Show on-the-ground reporting and add production value

Leading news producers understand that audiences want to learn directly from the source and see things for themselves. To do this, these producers clearly show how they have gathered information and add smart design elements as cognitive aids. The combination of presence and production craft signals care, credibility and purpose — key ingredients in deep learning. These also respond to a wider need identified in our previous research: News producers feel more credible when they showcase lived experience and demonstrate proximity to events and the people affected by them.
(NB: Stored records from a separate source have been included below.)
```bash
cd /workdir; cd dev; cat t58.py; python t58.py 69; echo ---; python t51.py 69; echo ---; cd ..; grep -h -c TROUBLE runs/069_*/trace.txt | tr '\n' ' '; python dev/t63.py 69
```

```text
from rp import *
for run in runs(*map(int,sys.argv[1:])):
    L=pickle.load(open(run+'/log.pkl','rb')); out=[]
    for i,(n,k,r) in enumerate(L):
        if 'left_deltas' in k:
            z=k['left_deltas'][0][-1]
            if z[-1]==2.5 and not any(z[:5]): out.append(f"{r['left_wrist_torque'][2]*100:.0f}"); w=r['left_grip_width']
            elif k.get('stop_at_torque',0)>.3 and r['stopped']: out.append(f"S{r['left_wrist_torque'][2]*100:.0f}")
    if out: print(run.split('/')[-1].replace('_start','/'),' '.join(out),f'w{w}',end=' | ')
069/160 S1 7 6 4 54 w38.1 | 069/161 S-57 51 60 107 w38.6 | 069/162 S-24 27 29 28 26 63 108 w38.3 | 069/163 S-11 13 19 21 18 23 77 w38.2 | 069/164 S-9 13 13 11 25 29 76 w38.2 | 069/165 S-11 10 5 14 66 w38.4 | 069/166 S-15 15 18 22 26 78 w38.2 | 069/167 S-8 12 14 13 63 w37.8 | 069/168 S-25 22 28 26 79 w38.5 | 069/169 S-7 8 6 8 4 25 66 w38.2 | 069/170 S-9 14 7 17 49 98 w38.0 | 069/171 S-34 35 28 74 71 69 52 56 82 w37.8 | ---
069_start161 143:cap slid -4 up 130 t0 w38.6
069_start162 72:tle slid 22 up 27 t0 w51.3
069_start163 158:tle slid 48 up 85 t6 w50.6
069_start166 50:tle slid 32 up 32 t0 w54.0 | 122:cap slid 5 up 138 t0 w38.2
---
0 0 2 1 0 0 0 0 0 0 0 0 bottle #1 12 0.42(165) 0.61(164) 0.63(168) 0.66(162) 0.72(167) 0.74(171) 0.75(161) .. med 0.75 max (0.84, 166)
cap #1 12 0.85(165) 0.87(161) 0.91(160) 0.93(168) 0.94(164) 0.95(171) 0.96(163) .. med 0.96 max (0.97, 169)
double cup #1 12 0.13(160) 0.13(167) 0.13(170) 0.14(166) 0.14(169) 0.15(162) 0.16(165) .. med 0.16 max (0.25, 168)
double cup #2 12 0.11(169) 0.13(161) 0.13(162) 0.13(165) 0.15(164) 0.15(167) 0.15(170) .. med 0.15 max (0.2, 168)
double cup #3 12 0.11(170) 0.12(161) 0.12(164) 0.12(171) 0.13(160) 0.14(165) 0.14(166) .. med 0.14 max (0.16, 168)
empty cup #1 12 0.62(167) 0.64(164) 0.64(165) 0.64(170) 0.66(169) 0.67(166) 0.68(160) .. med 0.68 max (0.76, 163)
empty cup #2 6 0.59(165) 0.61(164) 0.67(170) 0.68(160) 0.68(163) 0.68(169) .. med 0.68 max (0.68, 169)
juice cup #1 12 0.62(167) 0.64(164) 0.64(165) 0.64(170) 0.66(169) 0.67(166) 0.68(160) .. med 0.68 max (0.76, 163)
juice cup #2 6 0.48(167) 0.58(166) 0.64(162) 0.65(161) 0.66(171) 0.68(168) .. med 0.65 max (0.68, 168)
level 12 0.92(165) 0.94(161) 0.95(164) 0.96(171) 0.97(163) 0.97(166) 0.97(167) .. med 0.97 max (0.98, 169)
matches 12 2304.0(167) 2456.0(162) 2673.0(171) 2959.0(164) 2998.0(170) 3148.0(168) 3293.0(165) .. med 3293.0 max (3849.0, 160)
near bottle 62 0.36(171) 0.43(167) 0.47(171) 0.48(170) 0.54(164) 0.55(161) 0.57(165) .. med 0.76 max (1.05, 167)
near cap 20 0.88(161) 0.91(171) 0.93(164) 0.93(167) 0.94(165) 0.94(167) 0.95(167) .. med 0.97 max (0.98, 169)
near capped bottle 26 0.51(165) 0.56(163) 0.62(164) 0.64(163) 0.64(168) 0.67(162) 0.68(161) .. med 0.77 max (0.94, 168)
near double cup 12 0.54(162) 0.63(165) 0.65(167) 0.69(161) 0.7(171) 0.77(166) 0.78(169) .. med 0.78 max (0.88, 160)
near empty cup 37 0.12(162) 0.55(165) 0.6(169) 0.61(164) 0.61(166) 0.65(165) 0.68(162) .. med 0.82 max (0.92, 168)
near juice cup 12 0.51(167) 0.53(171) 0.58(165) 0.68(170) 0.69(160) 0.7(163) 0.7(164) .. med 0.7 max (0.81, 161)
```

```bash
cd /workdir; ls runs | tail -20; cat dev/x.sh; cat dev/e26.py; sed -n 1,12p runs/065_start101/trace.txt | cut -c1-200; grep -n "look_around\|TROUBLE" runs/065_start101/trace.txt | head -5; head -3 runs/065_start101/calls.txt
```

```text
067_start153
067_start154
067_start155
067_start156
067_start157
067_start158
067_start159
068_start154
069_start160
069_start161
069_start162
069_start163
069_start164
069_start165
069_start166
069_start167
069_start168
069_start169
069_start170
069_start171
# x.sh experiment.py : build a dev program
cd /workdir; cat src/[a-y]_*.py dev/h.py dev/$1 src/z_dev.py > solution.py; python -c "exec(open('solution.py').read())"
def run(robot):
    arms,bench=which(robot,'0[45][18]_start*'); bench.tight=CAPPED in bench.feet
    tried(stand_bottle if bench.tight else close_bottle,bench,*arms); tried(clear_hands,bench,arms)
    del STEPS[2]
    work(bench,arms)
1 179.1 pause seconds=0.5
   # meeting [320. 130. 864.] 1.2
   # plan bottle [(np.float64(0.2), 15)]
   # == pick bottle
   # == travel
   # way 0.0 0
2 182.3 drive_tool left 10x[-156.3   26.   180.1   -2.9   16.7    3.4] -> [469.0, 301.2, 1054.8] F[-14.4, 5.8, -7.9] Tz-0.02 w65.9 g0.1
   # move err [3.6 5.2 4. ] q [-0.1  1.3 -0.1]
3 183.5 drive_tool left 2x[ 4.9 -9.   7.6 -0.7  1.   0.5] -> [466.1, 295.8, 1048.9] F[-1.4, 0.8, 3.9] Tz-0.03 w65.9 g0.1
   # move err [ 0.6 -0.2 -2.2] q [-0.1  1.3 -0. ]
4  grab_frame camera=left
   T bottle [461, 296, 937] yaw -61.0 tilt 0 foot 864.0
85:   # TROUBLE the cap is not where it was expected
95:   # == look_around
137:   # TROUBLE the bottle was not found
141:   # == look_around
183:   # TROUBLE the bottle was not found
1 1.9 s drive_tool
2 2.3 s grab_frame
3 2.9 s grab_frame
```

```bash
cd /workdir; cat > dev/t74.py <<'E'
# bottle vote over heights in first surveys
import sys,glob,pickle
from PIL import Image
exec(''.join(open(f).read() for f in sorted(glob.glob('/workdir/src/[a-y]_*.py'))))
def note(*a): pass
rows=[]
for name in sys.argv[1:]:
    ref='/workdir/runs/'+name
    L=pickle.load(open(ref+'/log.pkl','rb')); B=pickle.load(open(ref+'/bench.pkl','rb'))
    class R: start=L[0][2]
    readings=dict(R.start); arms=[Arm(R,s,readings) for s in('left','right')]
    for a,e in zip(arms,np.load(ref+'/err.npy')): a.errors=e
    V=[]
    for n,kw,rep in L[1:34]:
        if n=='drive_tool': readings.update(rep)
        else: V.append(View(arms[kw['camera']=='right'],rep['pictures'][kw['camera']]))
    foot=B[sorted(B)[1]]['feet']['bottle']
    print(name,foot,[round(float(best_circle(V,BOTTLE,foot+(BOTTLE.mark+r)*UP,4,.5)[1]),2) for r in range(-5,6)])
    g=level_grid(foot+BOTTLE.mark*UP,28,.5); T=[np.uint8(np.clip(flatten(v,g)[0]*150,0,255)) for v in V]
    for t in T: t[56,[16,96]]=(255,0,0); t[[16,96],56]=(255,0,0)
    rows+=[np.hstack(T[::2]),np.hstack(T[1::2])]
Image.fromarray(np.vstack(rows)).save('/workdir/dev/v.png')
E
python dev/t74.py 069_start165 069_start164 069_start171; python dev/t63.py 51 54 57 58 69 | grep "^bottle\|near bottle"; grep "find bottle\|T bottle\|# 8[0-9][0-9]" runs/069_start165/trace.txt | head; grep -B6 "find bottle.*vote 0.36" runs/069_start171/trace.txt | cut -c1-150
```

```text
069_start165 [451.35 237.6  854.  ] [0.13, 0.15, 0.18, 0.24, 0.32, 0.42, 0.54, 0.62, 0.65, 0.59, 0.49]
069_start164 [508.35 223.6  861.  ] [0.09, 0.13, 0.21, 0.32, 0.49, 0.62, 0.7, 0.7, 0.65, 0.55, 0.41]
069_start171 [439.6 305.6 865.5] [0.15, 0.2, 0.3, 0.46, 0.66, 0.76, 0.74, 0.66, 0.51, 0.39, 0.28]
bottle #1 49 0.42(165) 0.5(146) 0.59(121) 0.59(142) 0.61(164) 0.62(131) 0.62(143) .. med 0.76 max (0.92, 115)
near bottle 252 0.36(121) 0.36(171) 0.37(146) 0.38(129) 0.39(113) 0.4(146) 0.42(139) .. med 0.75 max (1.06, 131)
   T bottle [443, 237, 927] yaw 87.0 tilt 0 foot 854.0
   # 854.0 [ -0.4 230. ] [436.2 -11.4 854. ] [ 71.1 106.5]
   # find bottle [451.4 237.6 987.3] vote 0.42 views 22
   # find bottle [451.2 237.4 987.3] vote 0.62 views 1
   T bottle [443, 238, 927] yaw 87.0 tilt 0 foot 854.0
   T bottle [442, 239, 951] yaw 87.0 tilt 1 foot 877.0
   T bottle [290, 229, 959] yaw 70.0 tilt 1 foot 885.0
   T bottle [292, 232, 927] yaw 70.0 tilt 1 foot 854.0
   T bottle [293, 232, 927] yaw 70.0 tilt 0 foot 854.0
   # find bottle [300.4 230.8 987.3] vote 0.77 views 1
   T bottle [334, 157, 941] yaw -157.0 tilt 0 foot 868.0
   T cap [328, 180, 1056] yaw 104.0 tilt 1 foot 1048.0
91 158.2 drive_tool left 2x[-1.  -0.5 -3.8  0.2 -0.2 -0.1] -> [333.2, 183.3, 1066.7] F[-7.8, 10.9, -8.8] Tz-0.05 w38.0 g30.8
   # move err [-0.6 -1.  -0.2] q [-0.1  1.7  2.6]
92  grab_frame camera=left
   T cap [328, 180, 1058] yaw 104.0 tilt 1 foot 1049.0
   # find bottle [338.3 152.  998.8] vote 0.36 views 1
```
  • Gather original evidence and showcase it in original ways. Leading news producers collect first-hand material through research, data gathering, open-source intelligence (OSINT) and interviews with experts or the people directly involved. Original data and primary sources signal rigor, broaden what counts as evidence, and strengthen their ability to explain not just what is happening but how and why. The Pudding, for example, built an original dataset from thousands of films to quantify Asian representation in Hollywood. As journalist Jan Diehm explained, "In the data viz world there are two schools of thought. One says minimalism works best — the data should speak for itself — and the other more experimental field, where we fall, creates memorable capsules. There's a famous chart we once made that is shaped like a monster, with the jagged data-line as its teeth, and research shows people remember that version far more than a simple line chart." Another key principle successful news producers show is the importance of being on-the-ground: They go on location to add sensory detail and context. Creator Cleo Abram combines studio explanations with field reporting — filming inside a zero-gravity facility to explore the science of space travel, for example — to bring experiential evidence to her work.
  • Show your process and develop a signature form. Successful news producers break down stories step-by-step so audiences can follow their reasoning and see how conclusions take shape. They use visual walkthroughs — maps, timelines or annotated documents — to make topics tangible. Johnny Harris exemplifies this in his map-led explainers. He does not just use maps. He designs and redesigns them on screen, walking viewers through how he combines satellite imagery, historical cartography and his own graphic layers to uncover patterns and meaning. The act of constructing the map becomes the story itself. Sportsball applies the same principle through its hand-drawn charts and diagrams, which take shape in real time as the host unpacks the business of sport. The evolving sketch clarifies ideas and creates a recognizable aesthetic. In both cases, form mirrors process, and audiences see the thinking unfold.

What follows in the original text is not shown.